Kann man Mediensuch­t behandeln? Pruin: Es gibt ambulante und stationäre Therapiefo­rmen.

Wie lange dauert der Heilungspr­ozess? Pruin: Das hängt vom Klienten ab. Es kann sich von zwei Monaten bis zu einem Jahr hinziehen. Aber auch die Zeit nach der Therapie gehört zum Prozess der Heilung.
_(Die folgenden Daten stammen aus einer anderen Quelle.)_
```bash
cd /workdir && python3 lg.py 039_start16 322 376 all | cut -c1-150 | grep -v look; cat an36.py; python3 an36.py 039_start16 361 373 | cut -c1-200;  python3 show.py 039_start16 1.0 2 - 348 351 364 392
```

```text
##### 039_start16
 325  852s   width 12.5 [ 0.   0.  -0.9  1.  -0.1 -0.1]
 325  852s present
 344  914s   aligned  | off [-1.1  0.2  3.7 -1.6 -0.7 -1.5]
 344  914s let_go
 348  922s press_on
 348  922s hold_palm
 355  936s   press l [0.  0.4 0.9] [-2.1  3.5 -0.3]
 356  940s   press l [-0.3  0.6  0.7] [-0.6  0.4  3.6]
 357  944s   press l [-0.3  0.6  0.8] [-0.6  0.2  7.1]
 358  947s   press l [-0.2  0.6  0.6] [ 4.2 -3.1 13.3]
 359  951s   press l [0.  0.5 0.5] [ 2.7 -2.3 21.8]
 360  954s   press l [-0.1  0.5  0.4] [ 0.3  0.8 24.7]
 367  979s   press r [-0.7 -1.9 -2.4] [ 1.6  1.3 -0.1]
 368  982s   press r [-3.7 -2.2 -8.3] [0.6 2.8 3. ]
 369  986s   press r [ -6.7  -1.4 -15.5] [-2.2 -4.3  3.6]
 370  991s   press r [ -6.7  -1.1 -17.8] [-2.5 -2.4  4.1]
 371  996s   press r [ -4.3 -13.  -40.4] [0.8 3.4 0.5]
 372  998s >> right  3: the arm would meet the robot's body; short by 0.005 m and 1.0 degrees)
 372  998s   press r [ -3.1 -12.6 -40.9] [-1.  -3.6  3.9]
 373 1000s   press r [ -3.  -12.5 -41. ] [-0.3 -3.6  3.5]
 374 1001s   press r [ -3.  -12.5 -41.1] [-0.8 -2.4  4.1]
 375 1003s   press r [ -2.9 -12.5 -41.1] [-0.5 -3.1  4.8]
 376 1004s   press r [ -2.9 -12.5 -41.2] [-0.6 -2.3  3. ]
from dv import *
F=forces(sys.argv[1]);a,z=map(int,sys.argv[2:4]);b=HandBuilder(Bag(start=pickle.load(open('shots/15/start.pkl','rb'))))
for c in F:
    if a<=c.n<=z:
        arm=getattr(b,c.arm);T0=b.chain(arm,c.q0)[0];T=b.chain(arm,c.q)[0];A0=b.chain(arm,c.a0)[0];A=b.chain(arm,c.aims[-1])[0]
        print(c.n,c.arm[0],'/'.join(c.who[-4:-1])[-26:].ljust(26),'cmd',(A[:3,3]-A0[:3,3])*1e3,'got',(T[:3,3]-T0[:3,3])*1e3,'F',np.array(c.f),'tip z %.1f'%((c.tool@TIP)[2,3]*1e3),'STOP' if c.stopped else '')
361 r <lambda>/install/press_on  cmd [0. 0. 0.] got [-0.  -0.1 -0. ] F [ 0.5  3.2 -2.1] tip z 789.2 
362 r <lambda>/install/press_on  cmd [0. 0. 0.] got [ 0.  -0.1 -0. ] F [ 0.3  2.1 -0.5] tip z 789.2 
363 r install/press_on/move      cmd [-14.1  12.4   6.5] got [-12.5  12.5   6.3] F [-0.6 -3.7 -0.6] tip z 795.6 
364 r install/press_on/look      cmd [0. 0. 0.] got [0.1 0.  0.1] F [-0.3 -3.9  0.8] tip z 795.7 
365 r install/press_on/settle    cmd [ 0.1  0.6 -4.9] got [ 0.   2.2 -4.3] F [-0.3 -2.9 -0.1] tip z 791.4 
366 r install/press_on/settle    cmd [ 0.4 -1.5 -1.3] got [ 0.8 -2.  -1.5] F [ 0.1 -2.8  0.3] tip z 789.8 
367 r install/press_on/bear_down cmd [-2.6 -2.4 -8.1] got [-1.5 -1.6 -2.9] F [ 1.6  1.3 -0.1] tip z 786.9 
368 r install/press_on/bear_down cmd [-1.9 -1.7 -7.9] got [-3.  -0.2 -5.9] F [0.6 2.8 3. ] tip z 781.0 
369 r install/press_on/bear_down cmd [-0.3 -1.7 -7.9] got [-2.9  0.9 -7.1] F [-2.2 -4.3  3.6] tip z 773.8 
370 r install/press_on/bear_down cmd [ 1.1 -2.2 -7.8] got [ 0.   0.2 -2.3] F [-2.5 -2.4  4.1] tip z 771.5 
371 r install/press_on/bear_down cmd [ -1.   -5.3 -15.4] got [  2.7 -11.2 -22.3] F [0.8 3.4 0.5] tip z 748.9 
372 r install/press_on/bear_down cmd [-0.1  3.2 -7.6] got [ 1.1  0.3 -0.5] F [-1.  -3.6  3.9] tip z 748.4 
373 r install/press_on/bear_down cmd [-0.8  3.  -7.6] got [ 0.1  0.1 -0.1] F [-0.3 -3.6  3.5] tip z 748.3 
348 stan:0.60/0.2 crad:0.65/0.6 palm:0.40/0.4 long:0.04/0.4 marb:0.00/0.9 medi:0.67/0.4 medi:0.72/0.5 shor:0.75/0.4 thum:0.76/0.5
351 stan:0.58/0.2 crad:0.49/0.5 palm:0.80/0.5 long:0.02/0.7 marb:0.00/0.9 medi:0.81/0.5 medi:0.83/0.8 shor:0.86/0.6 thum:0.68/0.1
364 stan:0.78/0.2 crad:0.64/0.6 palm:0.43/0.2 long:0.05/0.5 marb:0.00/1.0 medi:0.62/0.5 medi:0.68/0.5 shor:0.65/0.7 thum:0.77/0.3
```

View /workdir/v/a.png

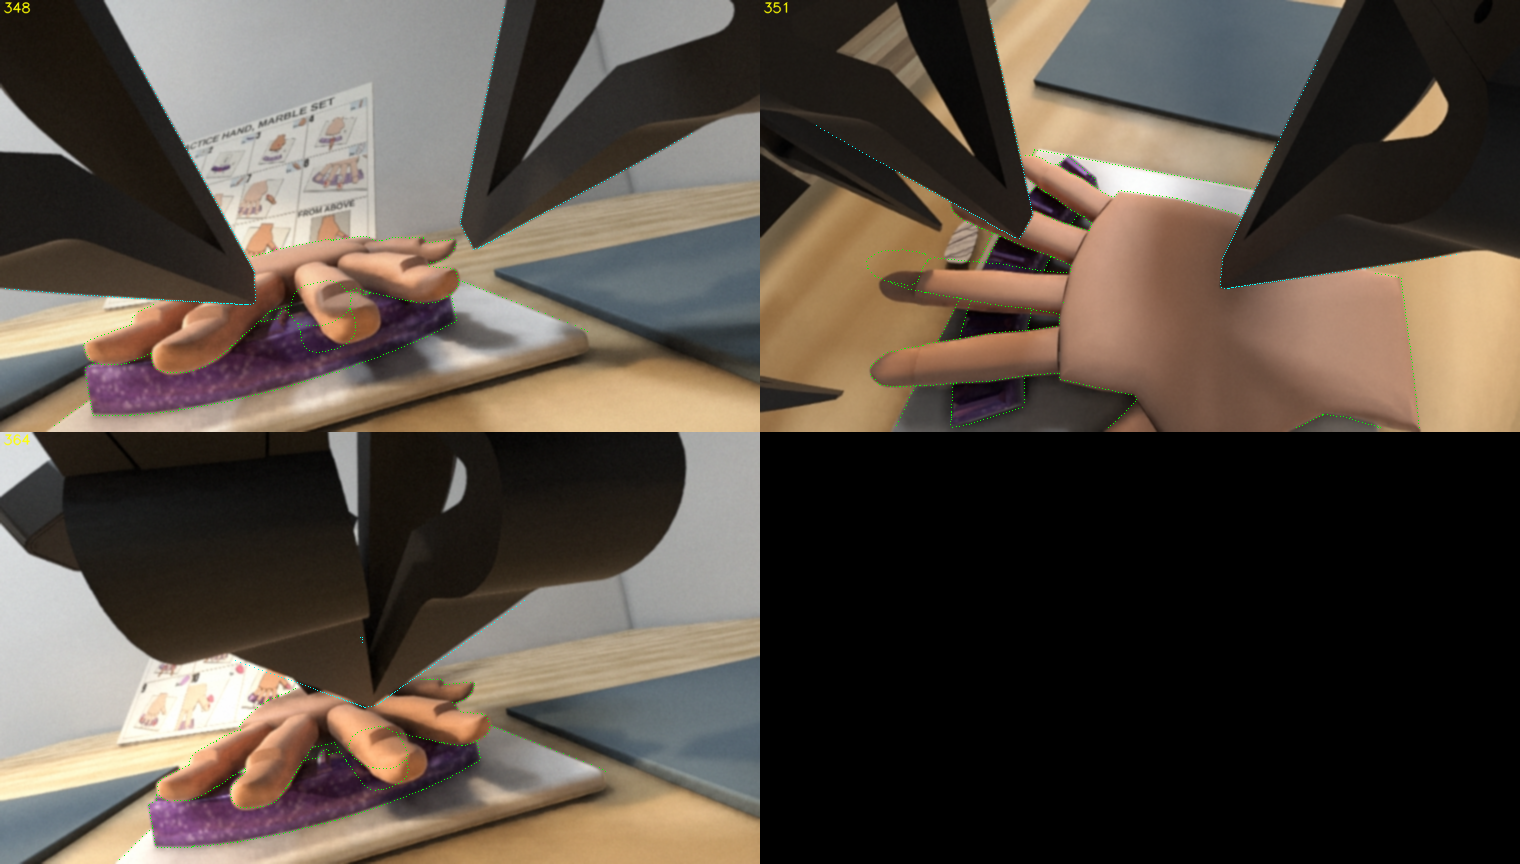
Wir sind es gewohnt, jederzeit erreichbar zu sein. Kann man sich entziehen? Pruin: Das soziale Umfeld gewöhnt sich schnell daran, dass nicht gleich geantworte­t wird, auch wenn sie sehen, dass derjenige die Nachricht gelesen hat. Im Fall der berufliche­n Nutzung kann es sinnvoll sein, das private und das berufliche Handy zu trennen. Es gibt Tageszeite­n, an denen ich für das eine von beiden nicht erreichbar bin. Ich habe die Möglichkei­ten, smartphone-freie Räume oder Zeiten im Alltag zu schaffen, wie: kein Handy beim Essen oder im Schlafzimm­er. Nutzer könnten „Push“-Nachrichte­n deaktivier­en, um nicht ständig eine Benachrich­tigung zu bekommen.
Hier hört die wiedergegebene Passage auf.